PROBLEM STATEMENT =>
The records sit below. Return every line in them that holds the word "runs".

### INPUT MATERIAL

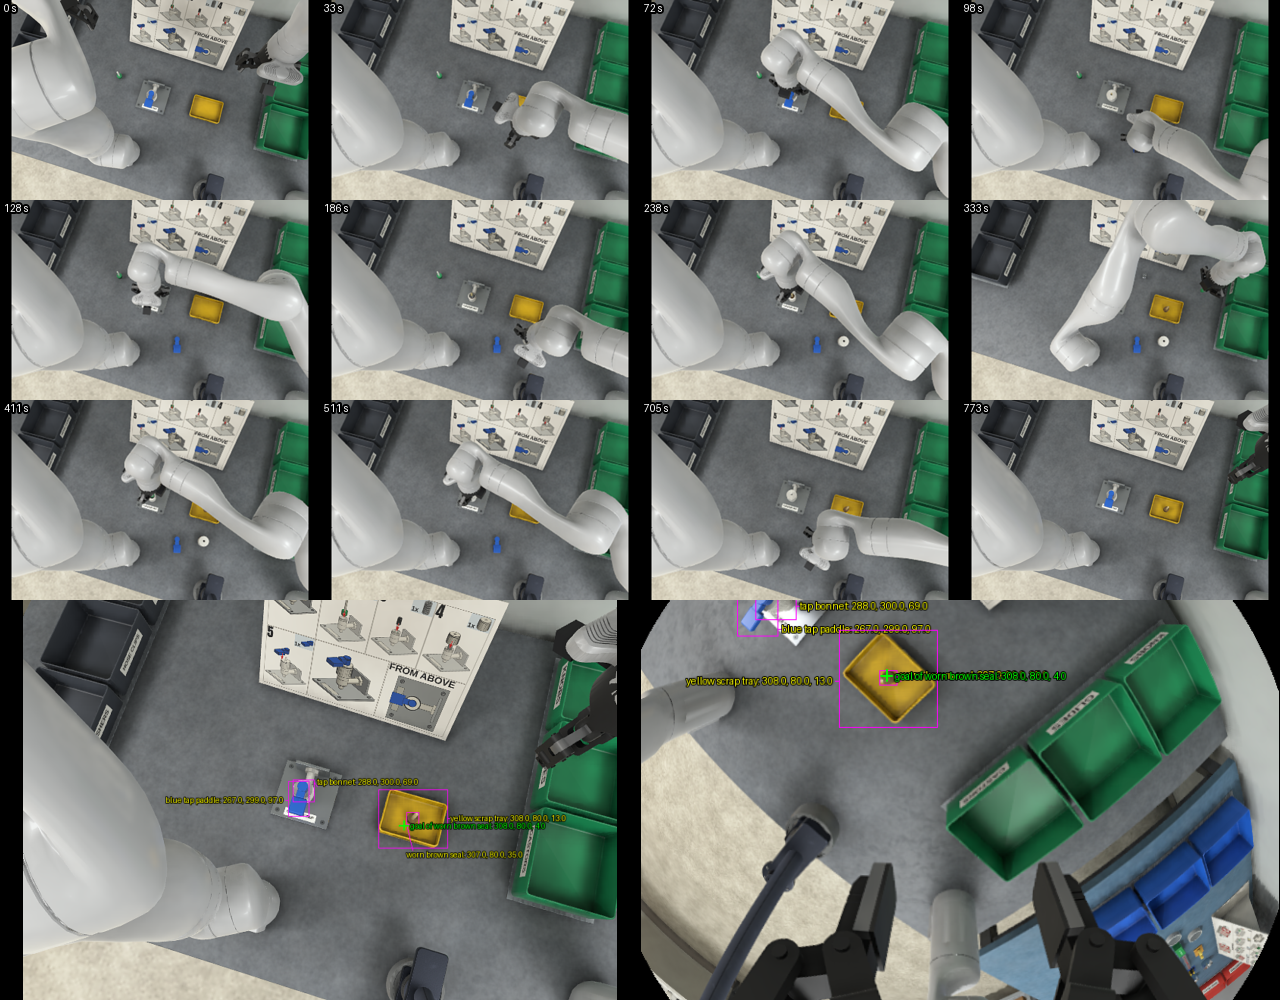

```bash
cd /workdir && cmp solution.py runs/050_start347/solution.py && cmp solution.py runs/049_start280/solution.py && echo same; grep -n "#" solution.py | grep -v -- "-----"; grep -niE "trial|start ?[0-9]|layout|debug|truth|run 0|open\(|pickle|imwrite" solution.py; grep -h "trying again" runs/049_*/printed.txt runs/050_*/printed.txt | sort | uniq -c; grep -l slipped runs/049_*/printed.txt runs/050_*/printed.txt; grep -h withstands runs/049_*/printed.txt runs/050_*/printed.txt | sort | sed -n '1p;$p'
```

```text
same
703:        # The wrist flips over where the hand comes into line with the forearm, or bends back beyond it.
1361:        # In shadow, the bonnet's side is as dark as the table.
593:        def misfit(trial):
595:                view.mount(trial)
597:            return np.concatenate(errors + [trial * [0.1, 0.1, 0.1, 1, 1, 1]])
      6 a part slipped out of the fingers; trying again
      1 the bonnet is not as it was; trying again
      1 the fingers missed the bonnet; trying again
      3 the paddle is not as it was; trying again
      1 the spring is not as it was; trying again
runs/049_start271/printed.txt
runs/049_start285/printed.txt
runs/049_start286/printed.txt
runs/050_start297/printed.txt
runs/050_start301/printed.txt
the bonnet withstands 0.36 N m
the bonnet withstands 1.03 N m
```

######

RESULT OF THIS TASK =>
cd /workdir && cmp solution.py runs/050_start347/solution.py && cmp solution.py runs/049_start280/solution.py && echo same; grep -n "#" solution.py | grep -v -- "-----"; grep -niE "trial|start ?[0-9]|layout|debug|truth|run 0|open\(|pickle|imwrite" solution.py; grep -h "trying again" runs/049_*/printed.txt runs/050_*/printed.txt | sort | uniq -c; grep -l slipped runs/049_*/printed.txt runs/050_*/printed.txt; grep -h withstands runs/049_*/printed.txt runs/050_*/printed.txt | sort | sed -n '1p;$p'
runs/049_start271/printed.txt
runs/049_start285/printed.txt
runs/049_start286/printed.txt
runs/050_start297/printed.txt
runs/050_start301/printed.txt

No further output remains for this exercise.